Malang Raya
Soal Ganti Rugi Tanah Terdampak Tol Malang-Pandaan, Warga Madyopuro Siap ke Pengadilan
Mereka merasa selama ini tidak ada itikad baik dari tim penilai harga karena tidak dijelaskan secara rinci mengenai mekanisme penetapan harga.
Penulis: Aflahul Abidin | Editor: musahadah
SURYAMALANG.COM, KEDUNGKANDANG - Warga terdampak rencana pembangunan Tol Malang-Pandaan di Kelurahan Madyopuro, Kecamatan Kedungkandang, Kota Malang, kukuh menolak hasil pengajuan harga tim appraisal terkait ganti-rugi tanah dan bangunan. Warga bahkan mengaku pantang mundur meski masalah ini dibawa hingga ke pengadilan.
Selasa (23/2), perwakilan warga yang terdampak kembali mendatangi DPRD Kota Malang meminta difasilitasi musyawarah antara warga dan pihak terkait untuk kesekian kalinya.
Mereka merasa selama ini tidak ada itikad baik dari tim penilai harga karena tidak dijelaskan secara rinci mengenai mekanisme penetapan harga.
“Kami tetap menolak karena tidak pernah ada keterbukaan proses penentuan harga. Kami juga tak takut kalau harus dilanjutkan masalah ini ke pengadilan,” kata Endi Sampurno, perwakilan warga.
Sebelumnya, warga berharap perkara semacam tak perlu sampai ke pengadilan dan bisa diselesaikan dengan musyawarah.
Sejak penolakan harga ganti-rugi akhir November 2015, warga sudah dua kali menerima revisi harga dari tim peninjau. Hanya saja, dalam draf itu warga mengaku tidak mendapat keterangan rinci terkait mekanisme.
Akibatnya, harga yang dicantumkan dinilai tidak sesuai dengan kondisi di lapangan. Bahkan, harga untuk bidang yang bersebelahan, kata Endi, selisihnya terpaut cukup jauh, yakni mencapai Rp 1 juta per meter persegi.
Agus, warga lain, mencontohkan, satu bangunan miliknya terbagi atas tiga bidang. Ia mendapat penetapan harga per meter persegi yang berbeda. Menurut dia, tim penyusun harga perlu menjelaskan asal usul penetapan masing-masing bidang miliknya.
“Saya juga merasa aneh, tiga bidang di tempat yang sama kok harganya berbeda-beda. Saya khawatir penetapan harga ini karena tanpa peninjauan langsung kondisi di lapangan,” kata Agus.

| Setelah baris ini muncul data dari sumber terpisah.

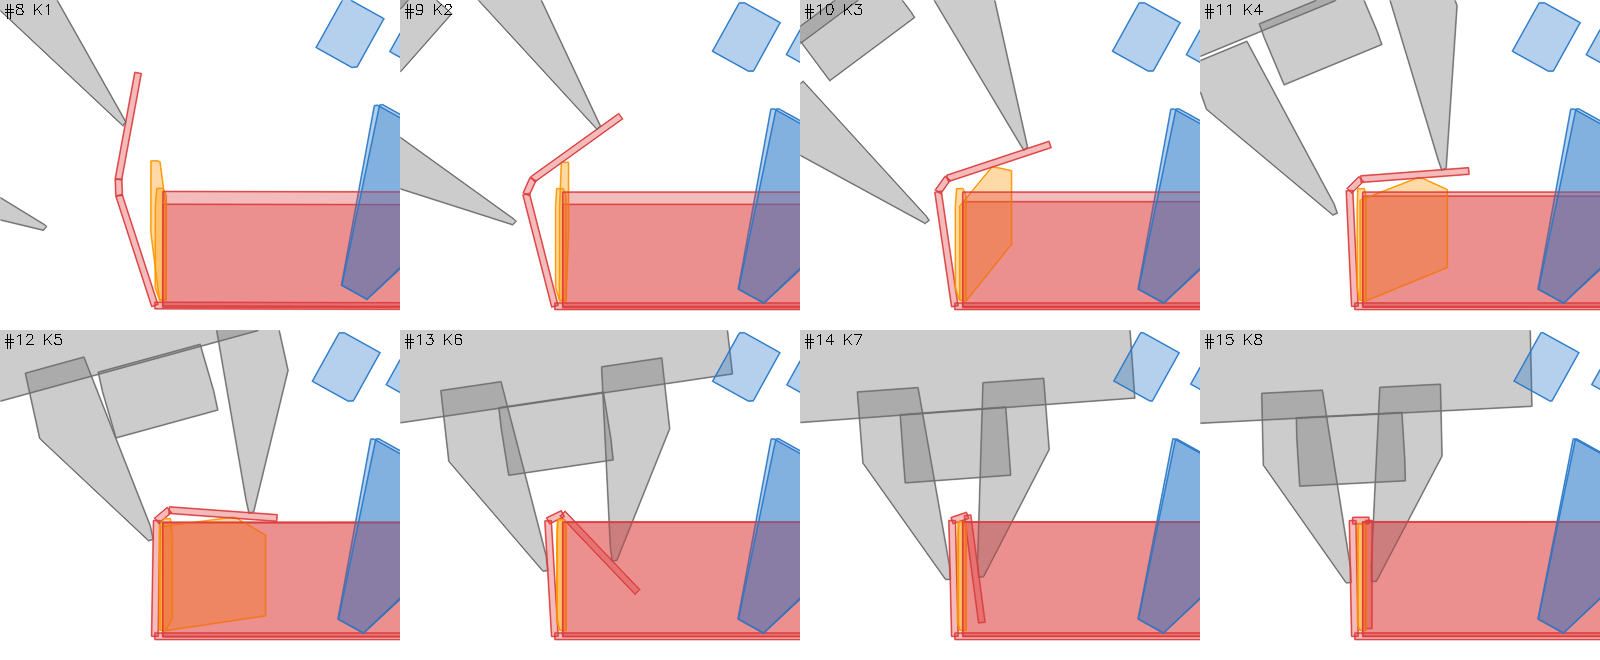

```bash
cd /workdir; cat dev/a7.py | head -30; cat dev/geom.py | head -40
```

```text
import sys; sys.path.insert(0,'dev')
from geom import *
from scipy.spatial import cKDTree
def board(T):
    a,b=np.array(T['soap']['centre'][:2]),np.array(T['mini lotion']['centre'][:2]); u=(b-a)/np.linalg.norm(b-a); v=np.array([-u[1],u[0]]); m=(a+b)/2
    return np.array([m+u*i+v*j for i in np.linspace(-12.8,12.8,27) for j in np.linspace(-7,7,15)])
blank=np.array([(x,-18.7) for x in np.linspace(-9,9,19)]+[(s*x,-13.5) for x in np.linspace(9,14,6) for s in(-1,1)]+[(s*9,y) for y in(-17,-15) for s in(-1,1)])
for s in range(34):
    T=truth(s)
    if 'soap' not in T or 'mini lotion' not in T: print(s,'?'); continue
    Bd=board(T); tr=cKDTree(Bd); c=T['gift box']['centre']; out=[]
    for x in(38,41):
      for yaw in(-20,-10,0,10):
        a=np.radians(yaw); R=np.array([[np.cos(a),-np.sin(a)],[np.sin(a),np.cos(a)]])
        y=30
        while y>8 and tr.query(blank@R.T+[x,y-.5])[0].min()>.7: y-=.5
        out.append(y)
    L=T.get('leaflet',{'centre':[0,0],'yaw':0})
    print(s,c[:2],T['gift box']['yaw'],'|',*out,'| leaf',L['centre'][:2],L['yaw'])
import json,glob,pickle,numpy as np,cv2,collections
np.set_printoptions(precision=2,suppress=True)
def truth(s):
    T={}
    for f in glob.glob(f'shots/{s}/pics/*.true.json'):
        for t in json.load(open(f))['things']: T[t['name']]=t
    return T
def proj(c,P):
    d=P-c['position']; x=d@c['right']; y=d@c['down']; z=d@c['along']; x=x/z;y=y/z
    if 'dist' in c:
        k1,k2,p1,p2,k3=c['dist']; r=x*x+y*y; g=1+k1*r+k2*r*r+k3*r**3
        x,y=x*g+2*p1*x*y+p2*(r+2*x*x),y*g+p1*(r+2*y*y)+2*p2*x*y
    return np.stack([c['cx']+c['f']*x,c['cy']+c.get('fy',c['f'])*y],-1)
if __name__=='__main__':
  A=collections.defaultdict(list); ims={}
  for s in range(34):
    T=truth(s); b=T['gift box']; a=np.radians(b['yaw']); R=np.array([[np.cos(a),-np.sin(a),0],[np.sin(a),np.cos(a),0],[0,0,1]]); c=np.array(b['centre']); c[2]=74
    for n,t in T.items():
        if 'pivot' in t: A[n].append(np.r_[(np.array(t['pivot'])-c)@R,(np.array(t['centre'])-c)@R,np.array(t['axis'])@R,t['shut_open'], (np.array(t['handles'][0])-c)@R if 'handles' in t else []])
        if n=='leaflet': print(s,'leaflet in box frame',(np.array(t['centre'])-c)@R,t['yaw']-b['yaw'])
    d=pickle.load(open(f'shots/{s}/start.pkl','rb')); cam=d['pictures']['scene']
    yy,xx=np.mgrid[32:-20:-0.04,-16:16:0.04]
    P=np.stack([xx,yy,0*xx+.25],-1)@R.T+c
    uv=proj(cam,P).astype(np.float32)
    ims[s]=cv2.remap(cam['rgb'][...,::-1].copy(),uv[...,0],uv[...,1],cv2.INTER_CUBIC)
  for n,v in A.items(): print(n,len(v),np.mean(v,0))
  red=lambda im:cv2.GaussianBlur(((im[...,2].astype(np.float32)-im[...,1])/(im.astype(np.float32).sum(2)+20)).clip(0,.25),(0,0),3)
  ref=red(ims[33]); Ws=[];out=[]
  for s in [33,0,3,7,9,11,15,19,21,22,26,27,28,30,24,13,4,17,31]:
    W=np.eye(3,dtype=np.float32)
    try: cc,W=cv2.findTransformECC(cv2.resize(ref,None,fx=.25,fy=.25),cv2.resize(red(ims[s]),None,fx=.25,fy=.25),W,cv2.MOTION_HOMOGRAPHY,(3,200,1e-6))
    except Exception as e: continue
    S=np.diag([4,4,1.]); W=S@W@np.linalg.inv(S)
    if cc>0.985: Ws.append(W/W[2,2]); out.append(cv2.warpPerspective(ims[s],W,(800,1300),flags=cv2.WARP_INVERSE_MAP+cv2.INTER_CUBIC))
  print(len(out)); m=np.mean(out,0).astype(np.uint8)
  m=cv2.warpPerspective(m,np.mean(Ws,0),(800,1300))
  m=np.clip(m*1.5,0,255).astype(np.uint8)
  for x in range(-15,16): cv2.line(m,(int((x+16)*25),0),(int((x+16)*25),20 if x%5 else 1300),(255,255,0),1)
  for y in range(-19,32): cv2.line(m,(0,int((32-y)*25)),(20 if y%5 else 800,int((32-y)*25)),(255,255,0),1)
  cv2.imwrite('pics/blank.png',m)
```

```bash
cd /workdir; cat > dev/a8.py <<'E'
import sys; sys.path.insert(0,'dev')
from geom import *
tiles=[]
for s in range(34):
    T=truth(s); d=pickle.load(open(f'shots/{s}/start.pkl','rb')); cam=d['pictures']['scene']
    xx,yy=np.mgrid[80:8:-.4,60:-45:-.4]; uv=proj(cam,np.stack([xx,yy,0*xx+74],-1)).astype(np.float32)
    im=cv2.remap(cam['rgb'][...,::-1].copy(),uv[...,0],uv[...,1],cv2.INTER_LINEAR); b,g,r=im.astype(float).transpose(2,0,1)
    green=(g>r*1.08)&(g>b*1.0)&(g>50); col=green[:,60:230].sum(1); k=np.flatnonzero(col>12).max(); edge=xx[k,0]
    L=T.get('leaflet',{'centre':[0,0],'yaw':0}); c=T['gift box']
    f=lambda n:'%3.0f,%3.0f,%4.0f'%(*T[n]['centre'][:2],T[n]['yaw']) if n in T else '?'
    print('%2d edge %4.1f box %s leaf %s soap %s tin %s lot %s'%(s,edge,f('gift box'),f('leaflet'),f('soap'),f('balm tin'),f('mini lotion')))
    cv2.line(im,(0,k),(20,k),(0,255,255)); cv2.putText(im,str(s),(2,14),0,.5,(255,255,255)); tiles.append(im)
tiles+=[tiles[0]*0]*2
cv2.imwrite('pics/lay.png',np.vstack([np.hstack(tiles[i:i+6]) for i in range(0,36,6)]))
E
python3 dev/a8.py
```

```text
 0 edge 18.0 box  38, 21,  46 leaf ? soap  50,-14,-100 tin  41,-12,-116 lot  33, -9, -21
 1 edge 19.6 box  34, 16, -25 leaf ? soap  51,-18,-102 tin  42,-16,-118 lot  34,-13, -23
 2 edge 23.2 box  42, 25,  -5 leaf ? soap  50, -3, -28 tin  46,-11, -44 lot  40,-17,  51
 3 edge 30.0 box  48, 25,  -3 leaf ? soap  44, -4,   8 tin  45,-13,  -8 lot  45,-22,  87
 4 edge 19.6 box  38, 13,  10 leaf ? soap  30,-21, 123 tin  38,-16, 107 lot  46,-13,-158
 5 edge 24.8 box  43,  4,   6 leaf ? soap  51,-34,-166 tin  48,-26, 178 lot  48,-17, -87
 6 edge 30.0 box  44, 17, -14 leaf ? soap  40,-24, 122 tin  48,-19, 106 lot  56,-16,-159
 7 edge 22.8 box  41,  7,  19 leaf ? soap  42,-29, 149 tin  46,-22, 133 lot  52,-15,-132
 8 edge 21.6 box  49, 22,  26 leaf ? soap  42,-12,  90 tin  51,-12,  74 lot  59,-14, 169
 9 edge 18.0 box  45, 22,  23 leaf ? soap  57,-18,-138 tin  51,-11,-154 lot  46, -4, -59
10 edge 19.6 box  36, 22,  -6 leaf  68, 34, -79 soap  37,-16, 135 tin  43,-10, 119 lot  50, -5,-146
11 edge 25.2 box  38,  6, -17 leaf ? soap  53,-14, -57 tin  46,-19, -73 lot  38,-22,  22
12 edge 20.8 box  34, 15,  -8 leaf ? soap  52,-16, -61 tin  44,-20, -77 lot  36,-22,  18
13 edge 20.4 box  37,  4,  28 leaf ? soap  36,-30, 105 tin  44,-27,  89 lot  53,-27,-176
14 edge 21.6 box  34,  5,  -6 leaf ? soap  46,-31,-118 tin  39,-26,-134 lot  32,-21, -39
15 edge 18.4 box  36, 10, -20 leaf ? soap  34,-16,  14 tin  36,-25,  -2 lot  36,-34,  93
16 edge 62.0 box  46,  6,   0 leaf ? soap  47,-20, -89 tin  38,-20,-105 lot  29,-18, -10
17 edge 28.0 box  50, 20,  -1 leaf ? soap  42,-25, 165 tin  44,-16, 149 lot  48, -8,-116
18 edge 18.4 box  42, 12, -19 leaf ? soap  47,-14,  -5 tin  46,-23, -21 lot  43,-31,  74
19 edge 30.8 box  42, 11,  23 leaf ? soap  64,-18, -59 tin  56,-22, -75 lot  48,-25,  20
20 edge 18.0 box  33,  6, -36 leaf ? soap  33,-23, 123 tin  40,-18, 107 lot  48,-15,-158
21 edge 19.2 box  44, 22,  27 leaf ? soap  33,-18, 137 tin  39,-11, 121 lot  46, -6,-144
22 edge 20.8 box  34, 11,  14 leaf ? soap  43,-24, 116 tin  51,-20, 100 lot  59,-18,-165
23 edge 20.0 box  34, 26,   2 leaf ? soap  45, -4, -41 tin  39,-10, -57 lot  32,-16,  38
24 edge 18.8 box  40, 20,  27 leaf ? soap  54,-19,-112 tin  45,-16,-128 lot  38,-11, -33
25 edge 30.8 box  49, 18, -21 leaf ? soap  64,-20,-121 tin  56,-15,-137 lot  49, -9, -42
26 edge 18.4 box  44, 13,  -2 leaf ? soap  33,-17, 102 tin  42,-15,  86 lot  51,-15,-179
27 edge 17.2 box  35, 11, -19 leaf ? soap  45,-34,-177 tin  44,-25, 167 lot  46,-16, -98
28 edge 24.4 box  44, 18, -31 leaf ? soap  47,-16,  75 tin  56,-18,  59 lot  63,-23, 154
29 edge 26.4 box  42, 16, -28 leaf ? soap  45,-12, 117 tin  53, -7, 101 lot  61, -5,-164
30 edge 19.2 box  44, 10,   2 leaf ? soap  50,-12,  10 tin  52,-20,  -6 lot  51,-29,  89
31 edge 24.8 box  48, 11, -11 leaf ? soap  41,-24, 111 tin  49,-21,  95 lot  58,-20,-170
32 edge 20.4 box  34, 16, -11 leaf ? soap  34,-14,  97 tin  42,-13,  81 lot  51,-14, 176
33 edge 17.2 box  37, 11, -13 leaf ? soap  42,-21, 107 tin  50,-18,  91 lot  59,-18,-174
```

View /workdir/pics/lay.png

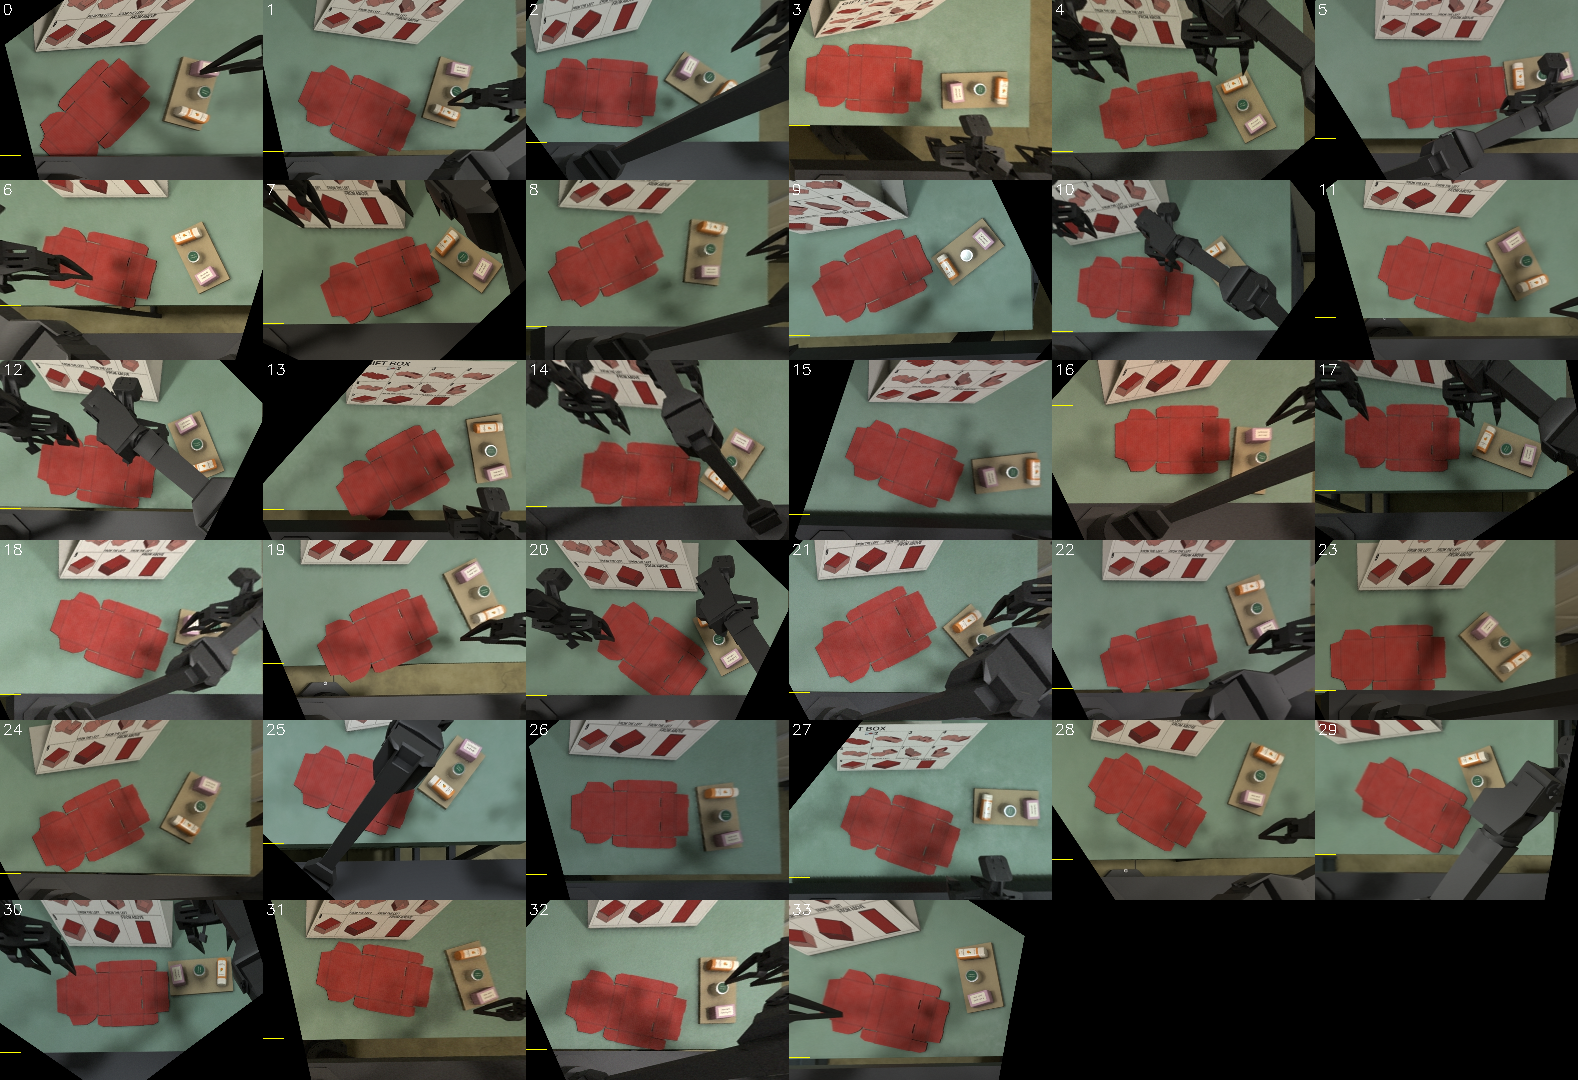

Warga juga mulai memang spanduk penolakan harga di beberapa sudut di daerah Madyopuro. Spanduk itu berisi tuntutan warga yang ingin disampaikan pada tim peninjau harga.
Meski mayoritas masih menolak, sebanyak 44 Kepala Keluarga (KK) sudah menerima ganti-rugi. Sekadar untuk diketahui, total KK terdampak sekitar 130-an.
Menurut Endi, kabanyakan mereka yang menerima karena khawatir dengan ancaman bahwa masalah ganti-rugi akan dibawa ke pengadilan. Padahal, nominal yang didapat warga tidak sebanding dengan nasib mereka yang kehilangan tempat tinggal.
“Mereka rata-rata tidak bisa membeli rumah baru di daerah Madyopuro dengan uang ganti rugi yang mereka dapat. Harga tanah di sekitar sana sekarang sudah naik tinggi. Apalagi, daerah sana juga sudah sudah padat. Keinginan untuk memiliki tempat tinggal di sekitar sana semakin kecil. Padahal, tanah yang mau digusur itu tanah kami pribadi. Bukan tanah negara atau pemerintah,” tambah Endi.
Ketua Komisi C DPRD Kota Malang, Bambang Soemarto menjelaskan, pemerintah perlu turun tangan terkait masalah ini. Satuan Kerja Perangkat Daerah terkait harus menengahi agar masalah penetapan harga.
“Selama ini Pemkot belum turun tangan. Biar tidak berlarut-larut, mereka harus ikut jadi penengah. Mungkin masalah perhitungan aset bisa meminta BPKAD (Badan Pengelola Keuangan dan Aset Daerah),"ujarnya.